Helen se inclinó un poco de lado mientras se levantaba, se apartó de la mesa y sacó una escopeta de dos cañones de noventa centímetros de longitud y doce milímetros de calibre. Sujetó la culata entre el antebrazo y el costado, apoyando aquélla en la cadera derecha. Los cuatro nos la quedamos mirando, hechizados por la aparición de un arma tan peligrosa en manos de una persona que un nanosegundo antes parecía totalmente inofensiva y ajena a todo. El efecto, por desgracia, lo echaba a perder la edad, porque la pobre veía tan mal que apuntaba a la ventana, no a Gilbert, detalle que no se le escapó al interesado. Este hizo una mueca y exclamó:
– ¡Oiga! Aparte ese arma.
– Aparte usted la suya si no quiere conocer el más allá -dijo Helen. Reculó hacia la pared, dueña totalmente de la situación de no ser por el asunto de la puntería, que no era para tomárselo a risa. La prieta carne de los brazos le temblaba y saltaba a la vista que apenas podía sostener el cañón del arma, incluso apuntando mal. El corazón me empezó a latir con fuerza. Esperaba que Gilbert disparase en cualquier momento, pero por lo visto no se había tomado en serio a Helen.
– Esa escopeta pesa mucho -dijo Gilbert-. ¿Seguro que la puede sostener?
– Un rato -dijo Helen.
– ¿Cuánto pesa? Tres kilos y pico, ¿no? Parece una bagatela hasta que se soooostiene un buen rato. -Prolongó la primera sílaba de «sostiene» para recalcar el hecho y me sentí agotada sólo de oírla, pero no pareció hacer mella en Helen.
– Pienso apretar el gatillo mucho antes de que se me cansen los brazos. Quien avisa no es traidora. Un cañón está cargado con perdigones del nueve y en el otro hay un misil de precisión que se te llevará la cara por delante.
Gilbert volvió a reír. Por lo visto era verdad que le hacía gracia la actitud de la anciana.
– Vamos, Helena de Troya, ésas no son formas. ¿Y la artritis? Creía que le dolía mucho.

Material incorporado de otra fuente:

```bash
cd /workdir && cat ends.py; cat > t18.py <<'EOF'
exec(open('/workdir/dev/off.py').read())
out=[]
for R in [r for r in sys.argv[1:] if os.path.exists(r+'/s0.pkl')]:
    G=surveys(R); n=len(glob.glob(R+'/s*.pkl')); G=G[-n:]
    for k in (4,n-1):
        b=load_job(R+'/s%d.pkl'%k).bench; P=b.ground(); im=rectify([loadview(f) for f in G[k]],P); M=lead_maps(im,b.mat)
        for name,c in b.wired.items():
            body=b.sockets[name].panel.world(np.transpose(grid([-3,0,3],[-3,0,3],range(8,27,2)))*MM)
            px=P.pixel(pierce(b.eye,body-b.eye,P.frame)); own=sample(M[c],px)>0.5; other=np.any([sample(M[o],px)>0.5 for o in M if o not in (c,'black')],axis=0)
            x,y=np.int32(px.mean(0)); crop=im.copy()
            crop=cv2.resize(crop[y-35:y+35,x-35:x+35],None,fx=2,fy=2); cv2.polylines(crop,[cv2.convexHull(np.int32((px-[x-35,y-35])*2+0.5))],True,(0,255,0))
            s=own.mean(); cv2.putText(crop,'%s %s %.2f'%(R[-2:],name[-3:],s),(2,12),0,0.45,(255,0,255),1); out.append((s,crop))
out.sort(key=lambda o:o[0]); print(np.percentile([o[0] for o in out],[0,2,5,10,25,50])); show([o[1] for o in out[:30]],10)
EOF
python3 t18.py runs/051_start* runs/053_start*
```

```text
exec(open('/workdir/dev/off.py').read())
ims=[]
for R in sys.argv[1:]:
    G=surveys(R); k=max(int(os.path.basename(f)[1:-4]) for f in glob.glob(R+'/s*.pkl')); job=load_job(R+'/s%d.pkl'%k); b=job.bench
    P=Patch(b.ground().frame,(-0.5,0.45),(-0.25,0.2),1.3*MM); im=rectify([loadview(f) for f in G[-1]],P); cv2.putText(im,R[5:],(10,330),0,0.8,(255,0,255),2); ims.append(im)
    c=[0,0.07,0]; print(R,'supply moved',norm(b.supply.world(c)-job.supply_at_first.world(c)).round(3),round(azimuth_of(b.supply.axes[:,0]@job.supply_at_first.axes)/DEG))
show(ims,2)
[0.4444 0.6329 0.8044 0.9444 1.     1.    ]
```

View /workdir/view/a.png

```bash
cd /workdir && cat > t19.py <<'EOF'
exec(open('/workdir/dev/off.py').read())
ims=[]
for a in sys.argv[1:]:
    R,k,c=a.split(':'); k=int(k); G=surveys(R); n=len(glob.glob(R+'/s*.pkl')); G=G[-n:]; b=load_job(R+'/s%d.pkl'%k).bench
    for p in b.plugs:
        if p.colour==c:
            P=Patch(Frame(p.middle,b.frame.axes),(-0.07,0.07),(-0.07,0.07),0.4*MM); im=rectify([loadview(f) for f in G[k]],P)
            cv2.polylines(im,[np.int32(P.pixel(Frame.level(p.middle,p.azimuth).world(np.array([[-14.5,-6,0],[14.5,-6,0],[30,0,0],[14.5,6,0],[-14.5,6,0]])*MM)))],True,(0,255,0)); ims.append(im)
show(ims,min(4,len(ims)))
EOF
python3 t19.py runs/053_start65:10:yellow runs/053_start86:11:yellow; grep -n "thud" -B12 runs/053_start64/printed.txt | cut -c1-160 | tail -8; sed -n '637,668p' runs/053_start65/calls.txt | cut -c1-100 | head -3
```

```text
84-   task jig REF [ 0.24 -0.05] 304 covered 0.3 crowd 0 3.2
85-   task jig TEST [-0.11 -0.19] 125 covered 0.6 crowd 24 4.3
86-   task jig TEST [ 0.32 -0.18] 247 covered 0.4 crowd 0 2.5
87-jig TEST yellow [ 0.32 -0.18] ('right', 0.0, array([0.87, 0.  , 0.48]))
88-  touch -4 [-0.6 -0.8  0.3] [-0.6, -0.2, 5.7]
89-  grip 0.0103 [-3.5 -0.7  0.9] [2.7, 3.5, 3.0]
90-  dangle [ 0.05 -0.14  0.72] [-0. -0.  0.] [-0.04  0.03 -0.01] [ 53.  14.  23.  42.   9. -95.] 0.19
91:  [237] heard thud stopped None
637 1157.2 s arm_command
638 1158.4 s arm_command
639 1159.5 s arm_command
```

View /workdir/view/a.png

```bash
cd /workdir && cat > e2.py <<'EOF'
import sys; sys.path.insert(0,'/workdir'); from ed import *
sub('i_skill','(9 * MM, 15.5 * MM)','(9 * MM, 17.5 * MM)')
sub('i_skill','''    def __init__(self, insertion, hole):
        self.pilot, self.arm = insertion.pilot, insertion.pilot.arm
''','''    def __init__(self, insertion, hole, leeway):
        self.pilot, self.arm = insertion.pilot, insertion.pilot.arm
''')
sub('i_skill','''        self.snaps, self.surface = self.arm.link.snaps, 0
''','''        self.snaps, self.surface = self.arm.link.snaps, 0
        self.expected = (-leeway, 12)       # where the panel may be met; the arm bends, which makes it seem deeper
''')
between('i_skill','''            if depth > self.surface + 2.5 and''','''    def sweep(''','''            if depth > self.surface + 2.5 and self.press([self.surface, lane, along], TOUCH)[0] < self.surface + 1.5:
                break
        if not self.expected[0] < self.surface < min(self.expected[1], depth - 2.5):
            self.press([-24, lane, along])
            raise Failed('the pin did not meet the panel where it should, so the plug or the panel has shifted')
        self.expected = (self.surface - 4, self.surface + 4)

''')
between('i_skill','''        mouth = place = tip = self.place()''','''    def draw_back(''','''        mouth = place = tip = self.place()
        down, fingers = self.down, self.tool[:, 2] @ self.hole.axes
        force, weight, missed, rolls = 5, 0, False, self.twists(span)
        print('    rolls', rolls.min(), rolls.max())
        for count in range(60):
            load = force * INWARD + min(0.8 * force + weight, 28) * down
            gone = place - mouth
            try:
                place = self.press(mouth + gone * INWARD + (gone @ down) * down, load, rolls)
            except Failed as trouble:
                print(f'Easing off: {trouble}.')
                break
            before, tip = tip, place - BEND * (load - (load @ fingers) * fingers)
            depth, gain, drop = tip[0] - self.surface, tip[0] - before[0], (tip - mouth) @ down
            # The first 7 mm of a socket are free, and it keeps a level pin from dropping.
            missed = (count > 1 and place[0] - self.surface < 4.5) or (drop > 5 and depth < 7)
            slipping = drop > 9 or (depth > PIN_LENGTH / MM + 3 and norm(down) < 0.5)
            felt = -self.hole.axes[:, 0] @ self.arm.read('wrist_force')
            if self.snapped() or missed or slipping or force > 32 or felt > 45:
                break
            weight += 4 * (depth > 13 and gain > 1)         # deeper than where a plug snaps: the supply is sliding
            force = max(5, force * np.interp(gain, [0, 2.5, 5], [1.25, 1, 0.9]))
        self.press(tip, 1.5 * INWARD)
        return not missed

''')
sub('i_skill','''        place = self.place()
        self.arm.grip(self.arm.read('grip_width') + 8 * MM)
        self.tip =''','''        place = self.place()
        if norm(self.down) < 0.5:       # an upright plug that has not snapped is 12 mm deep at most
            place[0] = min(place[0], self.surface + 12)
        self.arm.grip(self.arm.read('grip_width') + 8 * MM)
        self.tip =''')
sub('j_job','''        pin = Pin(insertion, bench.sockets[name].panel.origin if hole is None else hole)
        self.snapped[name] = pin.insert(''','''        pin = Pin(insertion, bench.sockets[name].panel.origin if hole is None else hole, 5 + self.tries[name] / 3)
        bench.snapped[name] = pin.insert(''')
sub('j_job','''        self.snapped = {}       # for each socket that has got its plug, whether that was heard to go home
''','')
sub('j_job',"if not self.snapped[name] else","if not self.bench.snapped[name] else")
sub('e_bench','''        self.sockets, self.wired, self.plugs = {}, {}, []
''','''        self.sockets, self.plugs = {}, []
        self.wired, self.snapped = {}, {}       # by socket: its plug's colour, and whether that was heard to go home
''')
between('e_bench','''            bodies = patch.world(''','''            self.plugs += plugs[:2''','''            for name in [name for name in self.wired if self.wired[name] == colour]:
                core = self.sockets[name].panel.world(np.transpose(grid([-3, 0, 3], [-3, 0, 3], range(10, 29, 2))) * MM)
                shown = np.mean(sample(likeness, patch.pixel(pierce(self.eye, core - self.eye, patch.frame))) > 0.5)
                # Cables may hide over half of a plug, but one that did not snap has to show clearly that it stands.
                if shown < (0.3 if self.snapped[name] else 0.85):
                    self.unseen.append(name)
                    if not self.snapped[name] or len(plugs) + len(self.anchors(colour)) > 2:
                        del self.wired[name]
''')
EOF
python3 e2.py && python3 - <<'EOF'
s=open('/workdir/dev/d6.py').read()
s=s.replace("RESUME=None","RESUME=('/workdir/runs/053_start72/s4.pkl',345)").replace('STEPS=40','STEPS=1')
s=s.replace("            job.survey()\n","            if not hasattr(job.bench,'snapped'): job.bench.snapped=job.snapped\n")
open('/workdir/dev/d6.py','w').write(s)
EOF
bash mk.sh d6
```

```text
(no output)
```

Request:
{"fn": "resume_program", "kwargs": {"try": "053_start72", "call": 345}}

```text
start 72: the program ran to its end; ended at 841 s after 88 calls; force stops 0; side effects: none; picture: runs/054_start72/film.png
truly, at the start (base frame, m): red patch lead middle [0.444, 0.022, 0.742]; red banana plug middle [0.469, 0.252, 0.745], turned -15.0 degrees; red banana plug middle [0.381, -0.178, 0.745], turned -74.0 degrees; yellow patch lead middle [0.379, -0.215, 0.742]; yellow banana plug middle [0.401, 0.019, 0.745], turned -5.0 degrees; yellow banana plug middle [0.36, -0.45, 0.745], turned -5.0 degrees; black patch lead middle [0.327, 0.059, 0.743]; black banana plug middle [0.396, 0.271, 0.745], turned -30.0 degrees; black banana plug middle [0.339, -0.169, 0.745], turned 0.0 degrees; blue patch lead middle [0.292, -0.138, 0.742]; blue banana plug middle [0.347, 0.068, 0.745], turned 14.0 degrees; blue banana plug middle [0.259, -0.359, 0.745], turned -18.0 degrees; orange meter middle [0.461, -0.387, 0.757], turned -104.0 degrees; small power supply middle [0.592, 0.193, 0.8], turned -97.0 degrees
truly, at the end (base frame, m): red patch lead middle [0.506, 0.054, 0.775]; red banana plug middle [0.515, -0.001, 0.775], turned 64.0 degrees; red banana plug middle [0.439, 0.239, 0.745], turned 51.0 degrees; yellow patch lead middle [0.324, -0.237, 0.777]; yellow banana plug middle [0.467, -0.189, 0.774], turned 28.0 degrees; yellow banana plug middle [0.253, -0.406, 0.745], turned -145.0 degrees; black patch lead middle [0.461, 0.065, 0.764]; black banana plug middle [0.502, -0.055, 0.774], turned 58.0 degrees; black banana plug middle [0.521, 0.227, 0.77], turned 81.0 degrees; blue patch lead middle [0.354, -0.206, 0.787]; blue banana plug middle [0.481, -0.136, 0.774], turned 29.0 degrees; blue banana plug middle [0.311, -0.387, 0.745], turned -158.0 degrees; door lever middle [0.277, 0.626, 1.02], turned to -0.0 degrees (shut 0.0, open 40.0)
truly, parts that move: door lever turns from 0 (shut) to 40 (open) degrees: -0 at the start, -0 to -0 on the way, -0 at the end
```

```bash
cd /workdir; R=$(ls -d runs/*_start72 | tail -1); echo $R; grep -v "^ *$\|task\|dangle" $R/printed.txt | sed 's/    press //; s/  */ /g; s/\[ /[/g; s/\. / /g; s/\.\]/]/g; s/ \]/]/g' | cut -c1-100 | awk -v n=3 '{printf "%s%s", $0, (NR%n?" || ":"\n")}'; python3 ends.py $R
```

– Es verdad. Me duele. Me afecta a todas las articulaciones, menos a la del índice. Fíjate. -Helen giró el cañón hacia la izquierda, apuntó a Gilbert y apretó el gatillo. ¡Bum! Vi un chorro de chispas amarillas. El estampido fue ensordecedor, llenó la cocina entera. De la boca de los cañones brotó una furiosa ola de aire y gas, seguida de un aro de humo. La masa de perdigones pasó rozando la oreja derecha de Gilbert, siguió su trayectoria ascendente e hizo añicos la ventana de la cocina. Los perdigones periféricos le arrancaron el lóbulo y la parte superior del hombro, y los haces del material proyectado le arañaron el cuello, pintándoselo de sangre. Laura dio un grito y se arrojó al suelo, pero yo llegué antes que ella. La sobresaltada reacción de Ray volcó su silla. Gilbert gritó de dolor e incredulidad, levantando las manos. La pistola que empuñaba dio un salto hacia delante y resbaló en el suelo.
El retroceso había lanzado a Helen contra la pared, mientras los cañones salían despedidos hacia arriba y la culata le asestaba un golpe en la cadera. Se recuperó y volvió a colocar la escopeta en posición, lista para hacer fuego. Gilbert tenía la mejilla derecha embadurnada de rojo como si sufriera una alergia repentina, y la sangre comenzaba a extendérsele por el pelo, encima de la oreja derecha. El aire olía al perfume acre de la pólvora y percibí al instante un sabor dulzón al final de la lengua.